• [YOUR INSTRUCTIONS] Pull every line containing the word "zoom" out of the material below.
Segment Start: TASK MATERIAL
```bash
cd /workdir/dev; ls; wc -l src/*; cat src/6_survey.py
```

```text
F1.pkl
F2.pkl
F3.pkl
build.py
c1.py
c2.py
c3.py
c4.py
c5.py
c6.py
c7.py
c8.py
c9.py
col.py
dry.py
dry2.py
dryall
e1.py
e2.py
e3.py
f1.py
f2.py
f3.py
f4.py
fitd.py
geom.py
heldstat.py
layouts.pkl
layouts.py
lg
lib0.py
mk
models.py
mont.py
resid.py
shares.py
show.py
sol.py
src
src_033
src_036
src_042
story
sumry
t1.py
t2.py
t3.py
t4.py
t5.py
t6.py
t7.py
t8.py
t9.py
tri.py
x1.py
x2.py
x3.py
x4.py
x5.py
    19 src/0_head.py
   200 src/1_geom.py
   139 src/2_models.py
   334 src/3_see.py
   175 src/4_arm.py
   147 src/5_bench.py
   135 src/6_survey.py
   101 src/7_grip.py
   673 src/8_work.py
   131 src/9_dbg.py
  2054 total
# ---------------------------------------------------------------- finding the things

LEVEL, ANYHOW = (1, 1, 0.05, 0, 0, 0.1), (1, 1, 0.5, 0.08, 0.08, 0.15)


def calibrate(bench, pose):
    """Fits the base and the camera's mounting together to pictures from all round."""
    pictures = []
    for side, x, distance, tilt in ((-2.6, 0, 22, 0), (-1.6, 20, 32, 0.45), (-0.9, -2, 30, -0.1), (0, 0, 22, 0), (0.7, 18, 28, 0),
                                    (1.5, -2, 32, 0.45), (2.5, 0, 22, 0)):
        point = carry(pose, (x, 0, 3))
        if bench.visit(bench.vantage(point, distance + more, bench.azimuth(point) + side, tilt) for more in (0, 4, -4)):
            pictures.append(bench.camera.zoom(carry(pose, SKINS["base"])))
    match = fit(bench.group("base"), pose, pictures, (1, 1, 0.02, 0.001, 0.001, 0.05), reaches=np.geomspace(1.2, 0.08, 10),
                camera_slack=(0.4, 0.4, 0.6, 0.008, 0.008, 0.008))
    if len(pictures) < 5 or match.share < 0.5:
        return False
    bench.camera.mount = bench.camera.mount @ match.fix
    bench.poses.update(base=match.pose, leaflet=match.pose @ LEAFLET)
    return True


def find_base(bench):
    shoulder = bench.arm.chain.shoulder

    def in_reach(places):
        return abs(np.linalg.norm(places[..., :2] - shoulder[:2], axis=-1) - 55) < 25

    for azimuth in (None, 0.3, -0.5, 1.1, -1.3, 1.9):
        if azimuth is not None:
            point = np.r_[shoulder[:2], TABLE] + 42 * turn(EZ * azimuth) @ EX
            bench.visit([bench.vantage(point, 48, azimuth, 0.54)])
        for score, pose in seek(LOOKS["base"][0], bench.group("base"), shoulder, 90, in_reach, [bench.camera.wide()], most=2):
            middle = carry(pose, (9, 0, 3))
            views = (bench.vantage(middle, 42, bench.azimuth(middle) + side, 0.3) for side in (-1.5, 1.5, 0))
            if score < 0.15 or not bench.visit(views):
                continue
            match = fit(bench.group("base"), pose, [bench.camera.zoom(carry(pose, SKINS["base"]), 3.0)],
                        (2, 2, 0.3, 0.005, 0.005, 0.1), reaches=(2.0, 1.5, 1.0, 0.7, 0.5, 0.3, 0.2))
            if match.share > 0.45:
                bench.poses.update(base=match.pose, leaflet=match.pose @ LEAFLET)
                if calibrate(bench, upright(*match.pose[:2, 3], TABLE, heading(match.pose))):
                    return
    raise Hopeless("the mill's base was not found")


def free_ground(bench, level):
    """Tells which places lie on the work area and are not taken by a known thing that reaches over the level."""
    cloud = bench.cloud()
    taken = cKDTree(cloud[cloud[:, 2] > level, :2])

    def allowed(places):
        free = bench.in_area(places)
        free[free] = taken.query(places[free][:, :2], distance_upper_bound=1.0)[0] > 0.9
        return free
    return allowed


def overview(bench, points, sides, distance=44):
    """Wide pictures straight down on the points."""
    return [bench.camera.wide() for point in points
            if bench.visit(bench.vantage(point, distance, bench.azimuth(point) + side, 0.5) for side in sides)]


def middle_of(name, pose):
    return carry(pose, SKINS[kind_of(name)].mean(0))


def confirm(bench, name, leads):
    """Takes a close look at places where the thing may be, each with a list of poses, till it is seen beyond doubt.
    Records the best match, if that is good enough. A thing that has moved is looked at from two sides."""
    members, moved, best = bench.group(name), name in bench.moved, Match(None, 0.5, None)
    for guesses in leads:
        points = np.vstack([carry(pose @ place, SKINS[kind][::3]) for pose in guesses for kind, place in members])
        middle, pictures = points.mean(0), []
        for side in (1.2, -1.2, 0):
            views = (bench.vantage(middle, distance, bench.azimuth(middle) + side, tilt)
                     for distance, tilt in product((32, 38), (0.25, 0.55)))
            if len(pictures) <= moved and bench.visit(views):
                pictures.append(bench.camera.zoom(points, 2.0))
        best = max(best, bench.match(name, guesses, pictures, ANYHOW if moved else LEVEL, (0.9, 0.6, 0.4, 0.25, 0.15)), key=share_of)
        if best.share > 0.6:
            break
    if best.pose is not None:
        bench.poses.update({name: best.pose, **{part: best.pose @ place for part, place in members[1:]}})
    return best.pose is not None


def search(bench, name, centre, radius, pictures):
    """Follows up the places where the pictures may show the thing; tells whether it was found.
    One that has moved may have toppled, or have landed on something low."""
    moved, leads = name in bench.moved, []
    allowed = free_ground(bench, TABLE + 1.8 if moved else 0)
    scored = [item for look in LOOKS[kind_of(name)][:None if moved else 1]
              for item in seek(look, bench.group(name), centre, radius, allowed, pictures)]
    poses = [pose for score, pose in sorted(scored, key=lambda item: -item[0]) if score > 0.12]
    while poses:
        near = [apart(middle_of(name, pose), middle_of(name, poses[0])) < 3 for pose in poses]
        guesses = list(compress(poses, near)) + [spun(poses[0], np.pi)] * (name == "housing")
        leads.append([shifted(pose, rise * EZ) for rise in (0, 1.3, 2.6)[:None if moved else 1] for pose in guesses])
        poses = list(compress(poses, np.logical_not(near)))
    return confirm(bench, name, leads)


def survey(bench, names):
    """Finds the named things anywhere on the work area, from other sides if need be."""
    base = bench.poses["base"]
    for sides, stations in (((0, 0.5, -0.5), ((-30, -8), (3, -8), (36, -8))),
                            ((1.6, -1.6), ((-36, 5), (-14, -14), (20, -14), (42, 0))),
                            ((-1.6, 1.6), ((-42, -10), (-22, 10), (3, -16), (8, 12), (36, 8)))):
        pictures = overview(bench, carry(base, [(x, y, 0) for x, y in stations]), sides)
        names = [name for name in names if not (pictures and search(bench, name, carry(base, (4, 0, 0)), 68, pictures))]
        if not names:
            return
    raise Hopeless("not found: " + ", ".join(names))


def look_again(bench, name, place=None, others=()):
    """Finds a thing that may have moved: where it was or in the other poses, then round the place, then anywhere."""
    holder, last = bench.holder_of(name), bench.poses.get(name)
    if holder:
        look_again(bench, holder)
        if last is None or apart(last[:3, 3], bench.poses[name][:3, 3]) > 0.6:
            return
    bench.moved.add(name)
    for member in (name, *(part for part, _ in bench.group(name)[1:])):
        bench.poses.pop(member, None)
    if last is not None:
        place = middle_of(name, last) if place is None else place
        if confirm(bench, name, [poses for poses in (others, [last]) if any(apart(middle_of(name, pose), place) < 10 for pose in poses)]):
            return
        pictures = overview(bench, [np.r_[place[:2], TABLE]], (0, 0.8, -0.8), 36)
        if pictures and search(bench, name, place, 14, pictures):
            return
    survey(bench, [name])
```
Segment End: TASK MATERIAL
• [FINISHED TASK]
            pictures.append(bench.camera.zoom(carry(pose, SKINS["base"])))
            match = fit(bench.group("base"), pose, [bench.camera.zoom(carry(pose, SKINS["base"]), 3.0)],
                pictures.append(bench.camera.zoom(points, 2.0))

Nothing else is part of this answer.